En gros m. Poucave vous semblez sous-entendre que pour conserver ses qualités, cette série aurait du continuer à massacrer ses personnages les plus sympathiques et les plus aimables afin de constamment décevoir les attentes de spectateurs (idiots ?) gavés de clichés. Ne croyez-vous pas qu'un tel artifice aurait tenu de la recette et aurait rendu GoT tout autant prévisible ("oh ! Comme j'apprécie ce personnage positif et honorable : dommage qu'il soit probablement amené à périr dans d'horribles circonstances !") ?
Pour moi les 2 grands défauts de cette série sont :
- le rythme : un trop grand respect des romans dans les 3 premières saisons pousse les showrunners à accélérer considérablement la cadence, surtout à partir de la saison 5, afin de ne pas être obligé de devoir faire 15 ou 20 saisons. En outre ils ne sont pas aidés par le fait qu'ils ne peuvent plus autant se reposer sur les romans et la maitrise narrative de Martin.
- une gestion hasardeuse du temps narratif (problème lié au précédent) : surtout à partir des saisons 4-5, on ressent très rarement le passage du temps dans la série. En effet, des évènements semblent se produire presque simultanément alors qu'un peu plus tard on comprend qu'il a du s'écouler plusieurs jours, semaines, mois entre eux (exemple typique : la téléportation de Varys entre Dorne et la flotte de Daenerys à la fin de l'épisode 0610).
Cordialement.

cepheide
02/07/2016 à 13:35

tres bon article. beaucouo de bon sens. J ai adoré la premiere saison mais mon interet n'a fait que decroitre ensuite (meutre - torture - sexe -torture - viol -torture -inceste - ect) jusqu au degout lié au red wedding.
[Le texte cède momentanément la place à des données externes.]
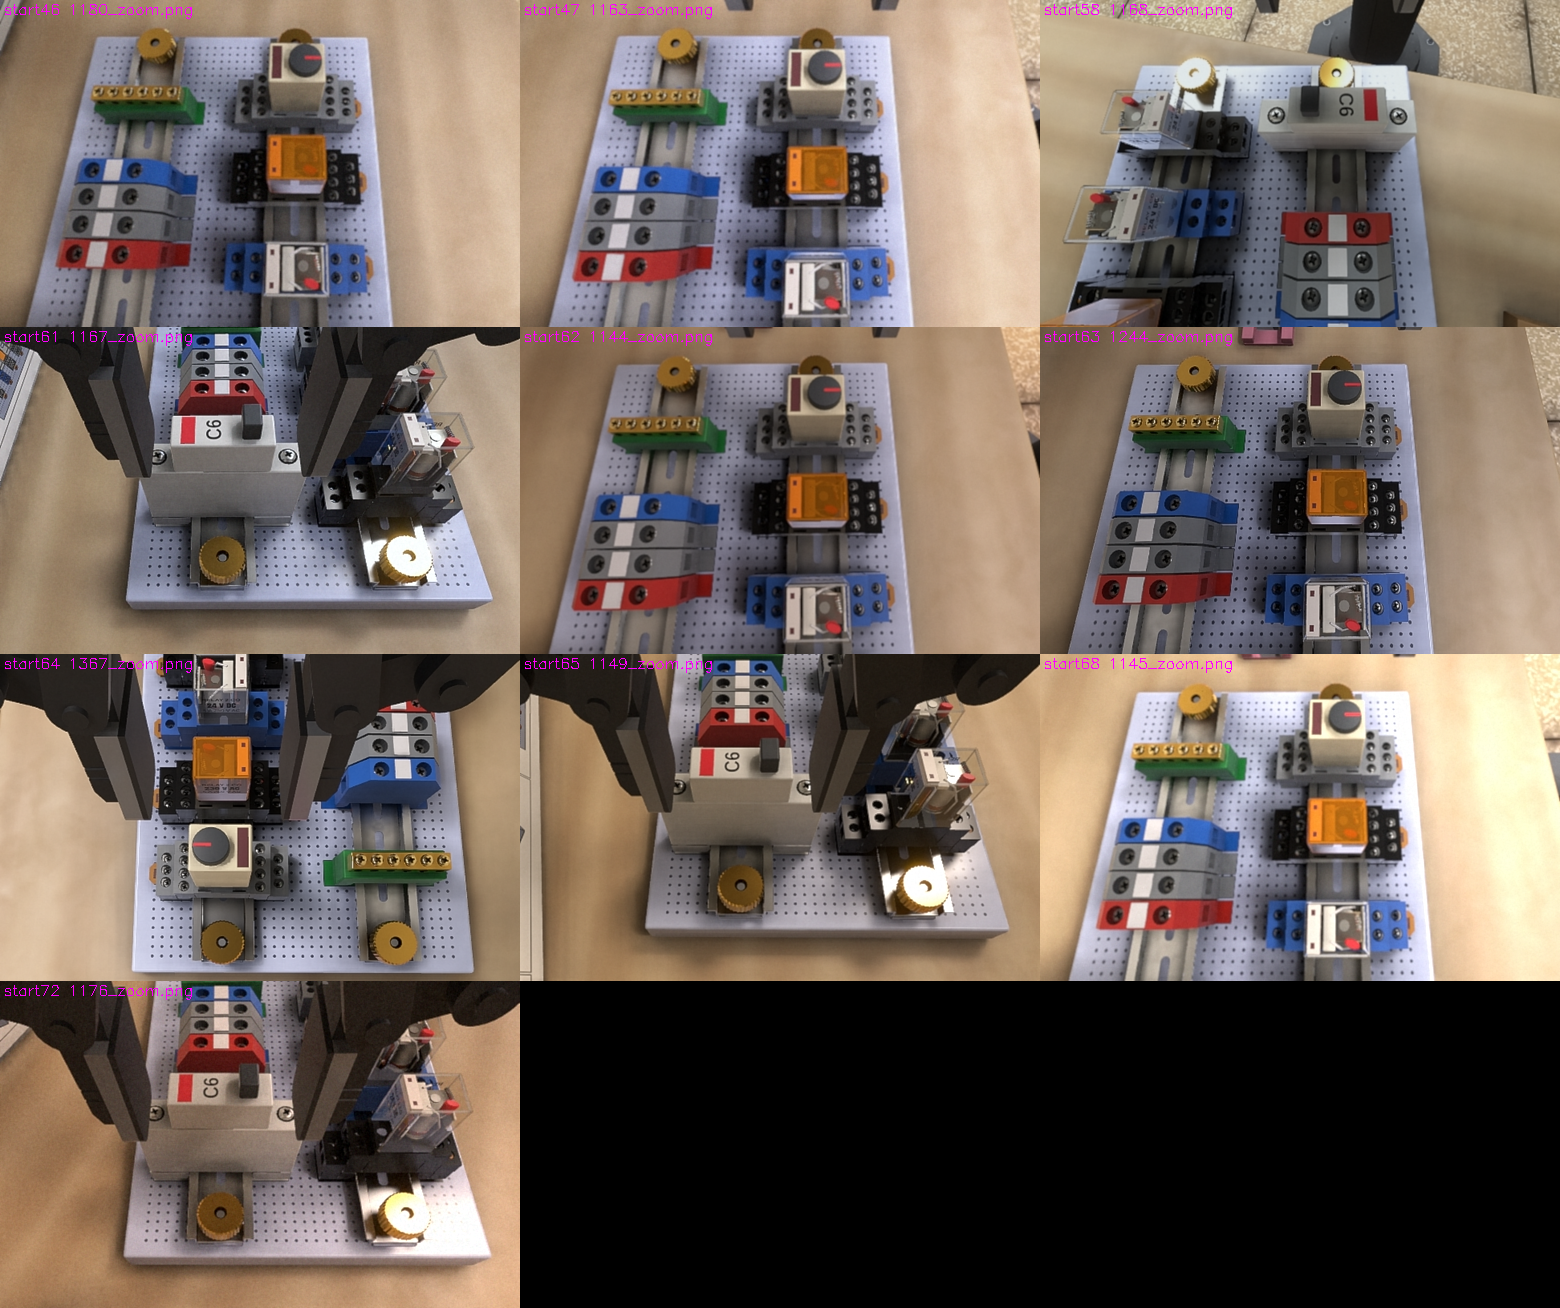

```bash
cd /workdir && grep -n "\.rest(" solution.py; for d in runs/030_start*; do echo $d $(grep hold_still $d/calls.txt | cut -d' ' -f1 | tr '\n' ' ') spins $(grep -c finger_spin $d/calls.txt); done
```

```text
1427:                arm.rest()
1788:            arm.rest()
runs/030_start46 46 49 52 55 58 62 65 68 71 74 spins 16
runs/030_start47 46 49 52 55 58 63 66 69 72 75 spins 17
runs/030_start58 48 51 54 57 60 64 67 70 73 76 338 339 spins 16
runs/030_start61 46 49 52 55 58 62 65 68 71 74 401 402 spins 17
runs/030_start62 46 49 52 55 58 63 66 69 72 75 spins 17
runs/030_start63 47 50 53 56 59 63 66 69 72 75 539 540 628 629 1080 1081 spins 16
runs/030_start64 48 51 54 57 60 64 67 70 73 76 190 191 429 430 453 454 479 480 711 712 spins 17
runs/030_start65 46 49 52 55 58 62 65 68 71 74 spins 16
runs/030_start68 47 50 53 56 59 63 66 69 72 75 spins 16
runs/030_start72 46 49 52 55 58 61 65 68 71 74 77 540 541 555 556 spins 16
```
Comment un genie militaire, un stratege qui ne connait que la victoire peut se laisser berner si facilement ?
j'ai donc cessé de regarder mais je ne pouvais cesser de voir les gens en discuter. et bien depuis ce moment les discussions n'ont fait que décliner jusqu a totalement disparaitre.
je me souviens qu'a la fin de la saison 3, je me disais que cette serie etait absurde : tu montes un heros, tu le fais aimer et tu le tues. cette roublardise ne pouvait pas durer. votre article l explique de facon pertinente.

2cloo
02/07/2016 à 00:30

Où est Totemkoff, gendarme des forums,quand Poucave dégouline de mépris :"comme un repaire de geeks, de doux rêveurs, bref une lanterne pour débiles immatures..." ?
Serait il un membre de la rédaction camouflé/planqué derrière ce pseudo ?
Big smiley pour toi Totem :)))

Calyoro
01/07/2016 à 23:02

Il faudrait peut-être lire les livres avant d'écrire un article....

Carolin
01/07/2016 à 20:28

La mort de Joeffrey n'était en aucun cas du " Fan service " comme vous le laissez entendre.